Roberto Medeiros, presidente da Multiplus: “Que o governo Temer entre para a história como um governo reformista.”

Temer quer passar para a História como um presidente reformista, que recolocou o Brasil nos trilhos. Sua grande ambição é aprovar a polêmica reforma da Previdência Social, cujo déficit chegará a R$ 200 bilhões no ano que vem. O projeto, que já passou pela comissão especial, está pronto para enfrentar uma dura batalha no Congresso Nacional. Por se tratar de uma Proposta de Emenda à Constituição (PEC), o texto precisa receber o aval de dois terços dos parlamentares, em duas sessões, na Câmara dos Deputados e no Senado Federal. Embora a recente vitória do presidente Temer, que angariou 263 votos contra a denúncia da PGR, tenha lhe fortalecido politicamente, o placar é insuficiente para aprovar as novas regras da aposentadoria.

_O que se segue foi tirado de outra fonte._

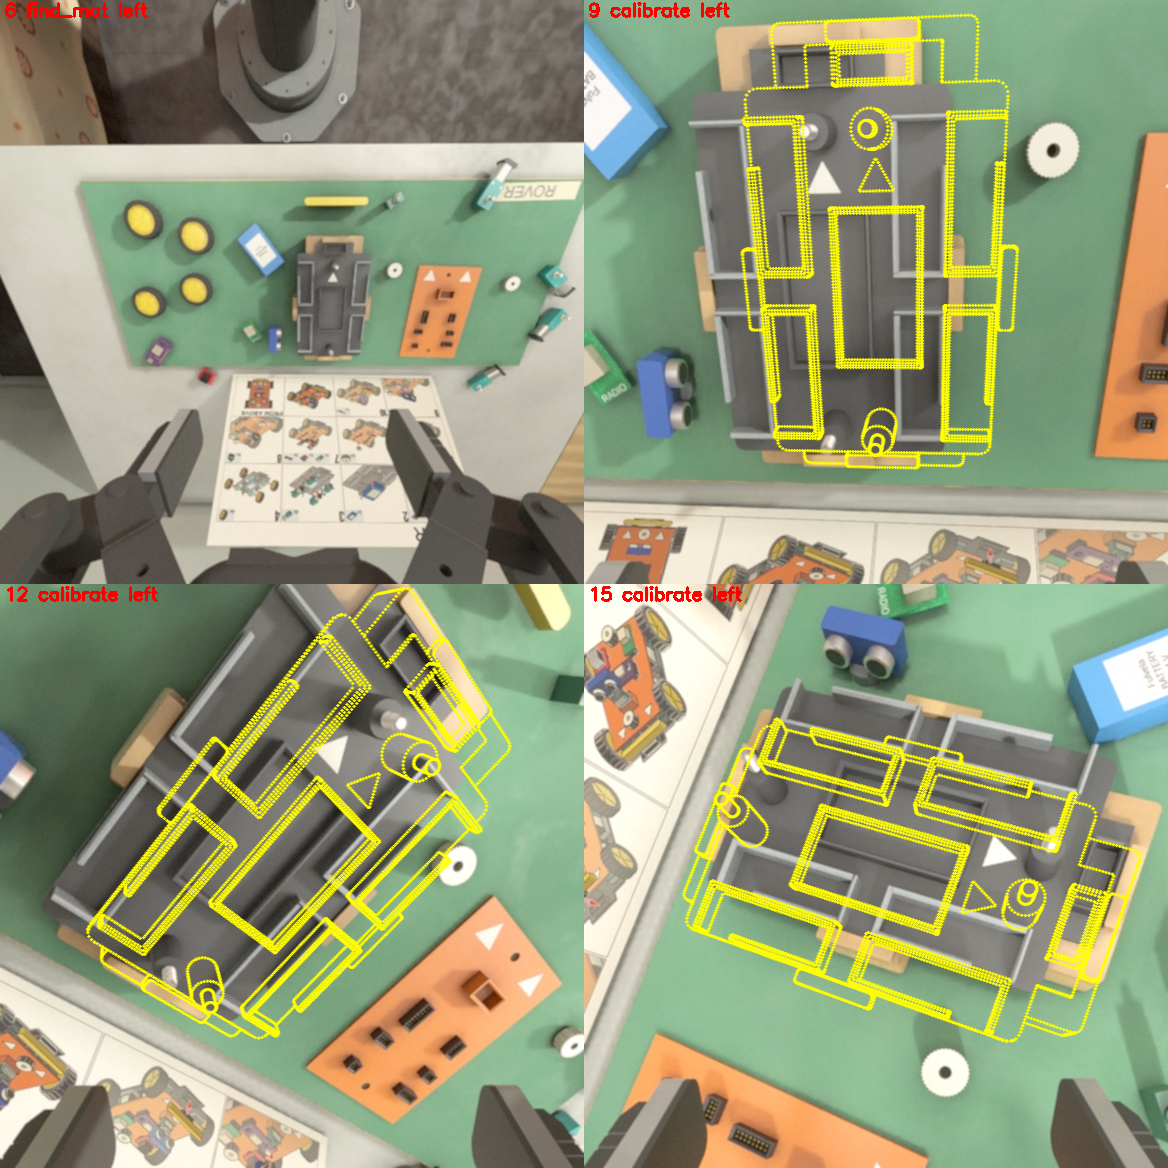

Nas contas do núcleo político do governo, o ideal é ter ao menos 320 votos confirmados para, na prática, obter os 308 votos necessários, sem correr grandes riscos. “Tivemos 263 votos [na votação da denúncia da PGR] e ainda 20 ausências. Os mais de 20 [deputados] do PSDB que votaram contra são a favor das reformas”, afirma Temer com exclusividade à DINHEIRO (leia entrevista aqui). “E muitos dos que votaram contra [ele] votarão a favor das reformas.” O caminho, no entanto, não será tão fácil. O procurador-geral da República, Rodrigo Janot, prepara mais duas denúncias contra o presidente Temer. “Novas delações podem atingir inquéritos sobre Temer”, disse Janot à Folha de S. Paulo, na segunda-feira 7. “Restam flechas.”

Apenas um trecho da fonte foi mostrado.